To develop and evaluate a novel 3D (ViT) framework for accurate MS lesion segmentation that increases cross-center generalization and handles volumetric data, ultimately improving clinical applicability on aggregated multi-center datasets.

Multiple sclerosis (MS) lesion segmentation from MRI is crucial for diagnosis, monitoring, and treatment evaluation. While Vision Transformers (ViTs) have shown promise in 2D segmentation, challenges remain in generalizing across multi-center data due to scanner variability. Extensions to 3D or volumetric data are underexplored, with gaps in capturing lesion evolution and robustness to diverse lesion sizes.

We aggregated a dataset of 136 MS patients from multiple public sources (e.g., MSSEG-2016, ISBI 2015, MSSEG-2), including T1-weighted, T2-weighted, and FLAIR sequences. A 3D Swin Transformer (a ViT variant) was adapted for segmentation, incorporating domain-specific batch normalization for cross-site adaptation. Data augmentation included imaging-aware (e.g., intensity shifts) and lesion-aware (e.g., synthetic lesion insertion) techniques. Models were evaluated on held-out test sets using Dice coefficient, Jaccard index, sensitivity, specificity, precision, Hausdorff distance, true positive rate (TPR), and false positive rate (FPR).
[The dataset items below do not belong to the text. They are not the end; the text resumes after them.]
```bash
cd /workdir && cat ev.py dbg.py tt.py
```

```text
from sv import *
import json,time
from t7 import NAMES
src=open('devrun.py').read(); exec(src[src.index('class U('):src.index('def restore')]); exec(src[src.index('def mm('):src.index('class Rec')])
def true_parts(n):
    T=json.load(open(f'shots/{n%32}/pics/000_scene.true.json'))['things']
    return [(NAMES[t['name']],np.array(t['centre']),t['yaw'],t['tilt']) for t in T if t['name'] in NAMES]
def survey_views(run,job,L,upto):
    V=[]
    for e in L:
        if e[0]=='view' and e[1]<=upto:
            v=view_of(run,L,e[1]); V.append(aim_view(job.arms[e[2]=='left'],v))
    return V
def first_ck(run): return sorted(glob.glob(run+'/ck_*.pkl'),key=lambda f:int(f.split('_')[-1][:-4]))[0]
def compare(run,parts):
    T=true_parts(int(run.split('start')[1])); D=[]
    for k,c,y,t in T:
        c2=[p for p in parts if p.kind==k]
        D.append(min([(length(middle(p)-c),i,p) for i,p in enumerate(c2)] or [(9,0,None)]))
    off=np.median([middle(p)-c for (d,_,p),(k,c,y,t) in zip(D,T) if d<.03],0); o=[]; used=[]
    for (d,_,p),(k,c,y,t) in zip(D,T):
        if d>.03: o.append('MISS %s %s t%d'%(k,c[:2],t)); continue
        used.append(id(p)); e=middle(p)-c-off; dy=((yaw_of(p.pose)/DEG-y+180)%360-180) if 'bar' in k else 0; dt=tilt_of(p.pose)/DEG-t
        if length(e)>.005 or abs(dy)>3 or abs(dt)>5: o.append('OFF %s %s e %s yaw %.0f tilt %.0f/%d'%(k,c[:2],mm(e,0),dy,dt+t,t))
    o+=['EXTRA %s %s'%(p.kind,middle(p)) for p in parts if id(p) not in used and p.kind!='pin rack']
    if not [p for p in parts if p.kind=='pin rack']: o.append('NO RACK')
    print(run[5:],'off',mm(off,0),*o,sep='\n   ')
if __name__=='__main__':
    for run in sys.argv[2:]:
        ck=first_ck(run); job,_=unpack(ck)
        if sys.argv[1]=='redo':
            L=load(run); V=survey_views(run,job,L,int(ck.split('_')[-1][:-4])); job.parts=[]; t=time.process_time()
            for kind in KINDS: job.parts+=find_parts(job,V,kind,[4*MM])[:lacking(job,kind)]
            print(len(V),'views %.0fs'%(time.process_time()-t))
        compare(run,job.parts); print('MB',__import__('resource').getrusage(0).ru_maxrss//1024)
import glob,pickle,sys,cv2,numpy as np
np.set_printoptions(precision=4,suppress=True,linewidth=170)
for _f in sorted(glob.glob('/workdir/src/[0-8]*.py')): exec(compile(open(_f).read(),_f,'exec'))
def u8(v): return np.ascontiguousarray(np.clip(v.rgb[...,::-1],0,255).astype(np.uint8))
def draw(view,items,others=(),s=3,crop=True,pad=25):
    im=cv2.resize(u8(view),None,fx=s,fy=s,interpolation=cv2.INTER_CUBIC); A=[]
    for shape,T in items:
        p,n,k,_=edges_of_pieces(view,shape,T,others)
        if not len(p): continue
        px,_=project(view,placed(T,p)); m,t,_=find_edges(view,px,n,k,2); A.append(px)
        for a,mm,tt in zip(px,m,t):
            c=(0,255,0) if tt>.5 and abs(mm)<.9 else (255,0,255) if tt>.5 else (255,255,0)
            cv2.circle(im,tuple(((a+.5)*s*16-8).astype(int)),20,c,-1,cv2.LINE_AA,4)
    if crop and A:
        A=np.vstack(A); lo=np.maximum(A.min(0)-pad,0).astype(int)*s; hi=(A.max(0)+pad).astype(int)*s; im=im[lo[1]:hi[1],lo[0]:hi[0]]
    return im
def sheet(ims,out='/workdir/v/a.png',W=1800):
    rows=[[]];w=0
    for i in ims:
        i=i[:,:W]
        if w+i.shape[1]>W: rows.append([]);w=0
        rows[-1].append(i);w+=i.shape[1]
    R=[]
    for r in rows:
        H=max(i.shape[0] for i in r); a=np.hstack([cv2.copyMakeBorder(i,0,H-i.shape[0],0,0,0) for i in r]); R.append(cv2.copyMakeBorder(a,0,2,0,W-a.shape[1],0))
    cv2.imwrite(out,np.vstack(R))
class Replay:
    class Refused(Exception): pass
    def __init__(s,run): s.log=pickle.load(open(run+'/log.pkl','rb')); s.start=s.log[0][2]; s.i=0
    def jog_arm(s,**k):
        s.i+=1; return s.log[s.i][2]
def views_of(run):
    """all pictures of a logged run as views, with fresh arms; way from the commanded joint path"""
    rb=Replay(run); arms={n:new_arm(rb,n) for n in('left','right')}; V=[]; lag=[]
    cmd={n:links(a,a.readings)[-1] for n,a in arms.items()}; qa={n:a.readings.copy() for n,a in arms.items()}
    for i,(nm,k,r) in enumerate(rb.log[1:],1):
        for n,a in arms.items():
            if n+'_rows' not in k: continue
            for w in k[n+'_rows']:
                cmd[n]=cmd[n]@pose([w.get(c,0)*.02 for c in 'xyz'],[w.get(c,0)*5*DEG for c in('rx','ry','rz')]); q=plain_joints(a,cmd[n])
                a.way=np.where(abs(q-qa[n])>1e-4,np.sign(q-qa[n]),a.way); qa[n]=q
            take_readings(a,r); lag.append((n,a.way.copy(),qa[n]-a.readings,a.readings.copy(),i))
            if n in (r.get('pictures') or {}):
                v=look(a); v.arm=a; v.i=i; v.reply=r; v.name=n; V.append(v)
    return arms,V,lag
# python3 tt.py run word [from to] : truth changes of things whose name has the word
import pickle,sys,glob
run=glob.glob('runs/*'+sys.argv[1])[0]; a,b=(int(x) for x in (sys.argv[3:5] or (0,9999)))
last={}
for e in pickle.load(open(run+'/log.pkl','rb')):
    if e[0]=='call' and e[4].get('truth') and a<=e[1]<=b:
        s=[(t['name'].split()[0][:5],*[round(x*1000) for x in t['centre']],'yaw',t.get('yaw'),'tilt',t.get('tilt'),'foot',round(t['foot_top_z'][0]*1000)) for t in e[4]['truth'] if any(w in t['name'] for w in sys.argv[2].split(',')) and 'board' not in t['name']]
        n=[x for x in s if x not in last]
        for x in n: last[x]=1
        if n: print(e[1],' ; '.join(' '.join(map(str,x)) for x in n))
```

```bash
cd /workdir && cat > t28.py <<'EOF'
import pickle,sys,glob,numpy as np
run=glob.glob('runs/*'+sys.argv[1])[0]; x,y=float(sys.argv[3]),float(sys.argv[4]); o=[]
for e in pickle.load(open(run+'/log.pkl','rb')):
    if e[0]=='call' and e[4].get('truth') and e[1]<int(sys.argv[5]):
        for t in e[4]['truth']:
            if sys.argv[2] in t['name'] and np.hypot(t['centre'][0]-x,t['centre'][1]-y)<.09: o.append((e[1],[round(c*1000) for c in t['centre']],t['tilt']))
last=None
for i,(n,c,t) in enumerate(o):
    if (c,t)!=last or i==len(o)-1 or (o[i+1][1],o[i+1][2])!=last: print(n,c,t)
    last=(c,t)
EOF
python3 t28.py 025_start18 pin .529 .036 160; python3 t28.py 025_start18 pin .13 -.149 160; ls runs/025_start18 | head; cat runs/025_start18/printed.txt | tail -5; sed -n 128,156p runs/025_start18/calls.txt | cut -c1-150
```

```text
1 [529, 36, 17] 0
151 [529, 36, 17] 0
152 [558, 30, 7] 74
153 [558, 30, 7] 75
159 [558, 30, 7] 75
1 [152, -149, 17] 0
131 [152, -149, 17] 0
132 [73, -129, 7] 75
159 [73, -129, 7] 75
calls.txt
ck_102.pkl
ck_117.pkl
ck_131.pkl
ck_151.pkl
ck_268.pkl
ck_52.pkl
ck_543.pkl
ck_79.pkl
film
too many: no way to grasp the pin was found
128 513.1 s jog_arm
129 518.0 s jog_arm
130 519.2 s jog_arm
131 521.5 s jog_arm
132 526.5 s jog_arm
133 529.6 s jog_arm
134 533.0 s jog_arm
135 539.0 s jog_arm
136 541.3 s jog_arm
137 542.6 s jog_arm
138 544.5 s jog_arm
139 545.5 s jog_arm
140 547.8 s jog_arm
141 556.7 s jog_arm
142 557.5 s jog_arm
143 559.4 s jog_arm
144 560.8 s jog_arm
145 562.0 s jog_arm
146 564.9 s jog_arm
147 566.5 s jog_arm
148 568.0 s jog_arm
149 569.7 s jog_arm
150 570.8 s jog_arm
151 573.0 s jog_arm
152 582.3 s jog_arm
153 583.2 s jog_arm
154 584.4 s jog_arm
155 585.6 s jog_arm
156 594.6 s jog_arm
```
The proposed 3D ViT achieved a mean Dice score of 82.5% (±3.2%), Jaccard of 70.1% (±2.8%), sensitivity of 81.3% (±4.1%), specificity of 99.1% (±0.4%), precision of 76.4% (±3.7%), Hausdorff distance of 2.8 mm, TPR of 75.6% (±5.0%), and FPR of 4.2 lesions/scan. Improvements were notable for small lesions (<5 mm) and cross-center generalization, with only a 2-3% drop in metrics compared to single-center training.

This 3D ViT approach bridges key gaps in MS lesion segmentation by enabling robust analysis on multi-center datasets. Future work includes real-world clinical trials and uncertainty estimation for enhanced interpretability. This method holds potential for integration into neurology workflows, helping MS management.